10. Data Visualization and Reporting

  • Create visualizations of satellite data to display wildfire hotspots and smoke patterns.
  • Generate heatmaps and choropleth maps to represent wildfire risk areas across regions.
  • Design interactive dashboards to display real-time data on wildfire activity and predictions.
  • Build a reporting system to summarize predictions and wildfire behavior for decision-making authorities.

11. Model Deployment & Real-Time Monitoring

  • Deploy early detection models in real-time systems (e.g., using cloud platforms like AWS, Google Cloud).
  • Set up a monitoring system to track the status of fire outbreaks and model predictions.
  • Integrate weather data and fire risk models for continuous, adaptive predictions.
  • Ensure the system can process new satellite data as soon as it becomes available for faster detection.

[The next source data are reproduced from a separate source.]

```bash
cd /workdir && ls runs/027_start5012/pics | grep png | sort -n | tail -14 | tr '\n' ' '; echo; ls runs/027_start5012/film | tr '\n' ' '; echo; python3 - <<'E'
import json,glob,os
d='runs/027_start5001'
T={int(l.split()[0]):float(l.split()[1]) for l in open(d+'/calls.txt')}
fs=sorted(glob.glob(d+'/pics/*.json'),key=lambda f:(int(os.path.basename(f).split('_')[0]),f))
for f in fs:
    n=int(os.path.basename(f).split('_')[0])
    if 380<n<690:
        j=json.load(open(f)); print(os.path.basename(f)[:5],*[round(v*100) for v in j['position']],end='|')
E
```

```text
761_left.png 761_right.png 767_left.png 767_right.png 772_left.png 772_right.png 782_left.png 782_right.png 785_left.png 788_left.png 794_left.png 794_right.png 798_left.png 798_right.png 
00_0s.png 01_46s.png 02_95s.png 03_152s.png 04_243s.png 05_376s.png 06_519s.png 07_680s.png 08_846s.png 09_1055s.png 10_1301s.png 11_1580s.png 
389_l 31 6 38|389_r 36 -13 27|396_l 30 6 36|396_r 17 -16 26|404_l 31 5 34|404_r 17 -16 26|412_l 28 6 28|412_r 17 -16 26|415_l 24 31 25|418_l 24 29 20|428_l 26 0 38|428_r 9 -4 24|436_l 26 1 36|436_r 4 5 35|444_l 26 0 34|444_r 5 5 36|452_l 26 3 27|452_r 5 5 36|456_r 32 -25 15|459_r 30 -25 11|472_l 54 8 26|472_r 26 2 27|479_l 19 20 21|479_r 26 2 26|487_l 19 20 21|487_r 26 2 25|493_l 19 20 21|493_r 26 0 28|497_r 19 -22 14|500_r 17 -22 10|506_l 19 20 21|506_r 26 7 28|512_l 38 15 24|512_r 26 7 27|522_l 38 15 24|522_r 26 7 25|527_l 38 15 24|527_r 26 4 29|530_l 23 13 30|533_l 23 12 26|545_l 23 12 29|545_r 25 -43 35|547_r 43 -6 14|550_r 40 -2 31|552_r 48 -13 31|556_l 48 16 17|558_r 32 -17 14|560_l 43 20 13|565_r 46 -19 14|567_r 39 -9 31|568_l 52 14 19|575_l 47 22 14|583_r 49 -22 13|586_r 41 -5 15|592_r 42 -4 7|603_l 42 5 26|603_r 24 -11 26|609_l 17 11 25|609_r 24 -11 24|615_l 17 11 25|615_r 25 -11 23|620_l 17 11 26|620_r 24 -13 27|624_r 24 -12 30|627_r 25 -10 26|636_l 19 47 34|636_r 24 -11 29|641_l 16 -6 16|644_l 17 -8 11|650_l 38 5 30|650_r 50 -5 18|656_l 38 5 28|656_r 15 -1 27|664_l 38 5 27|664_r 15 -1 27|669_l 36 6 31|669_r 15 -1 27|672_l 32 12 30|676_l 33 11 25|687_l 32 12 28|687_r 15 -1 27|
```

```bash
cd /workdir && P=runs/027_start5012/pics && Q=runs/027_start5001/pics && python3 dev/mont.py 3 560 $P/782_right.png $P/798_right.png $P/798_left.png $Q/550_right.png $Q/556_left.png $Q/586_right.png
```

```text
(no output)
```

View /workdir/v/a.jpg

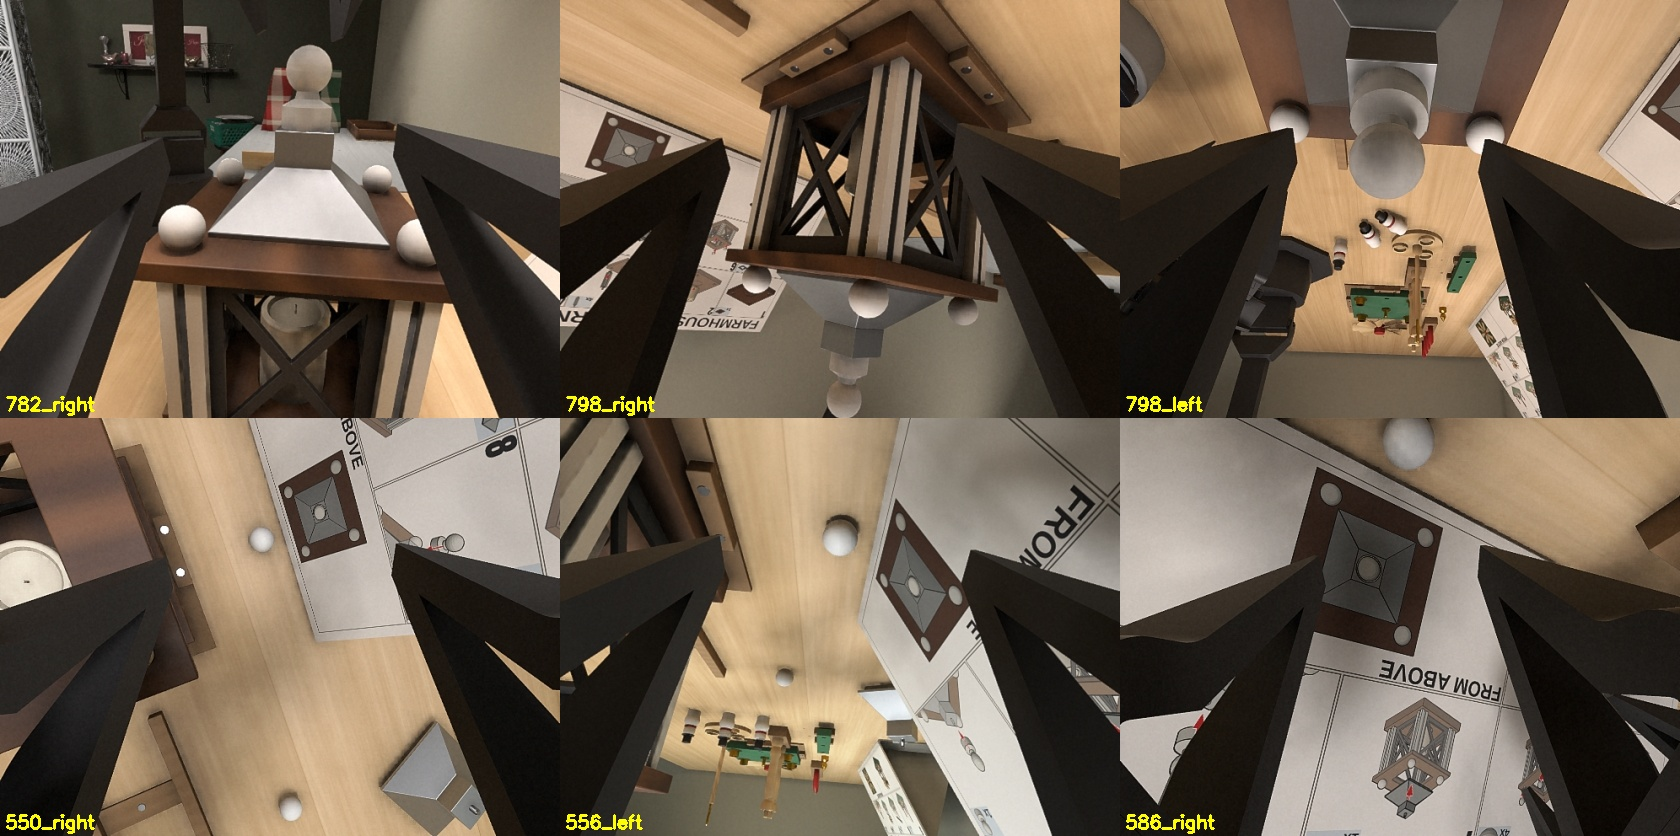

12. Validation and Model Evaluation

  • Validate all models using cross-validation techniques and historical data.
  • Test the system’s predictions against actual wildfire occurrences and update models accordingly.
  • Evaluate the system’s scalability and accuracy with large-scale wildfire datasets.
  • Perform model performance tests to ensure high recall and precision in detecting fires and forecasting their spread.

13. Reporting and Feedback for Improvements

  • Analyze the results from the simulation and real-time monitoring systems.
  • Generate detailed reports on model performance and wildfire predictions.
  • Collect user feedback (e.g., firefighting teams, government agencies) for improvements.
  • Implement feedback loops to refine models and prediction systems based on real-world outcomes.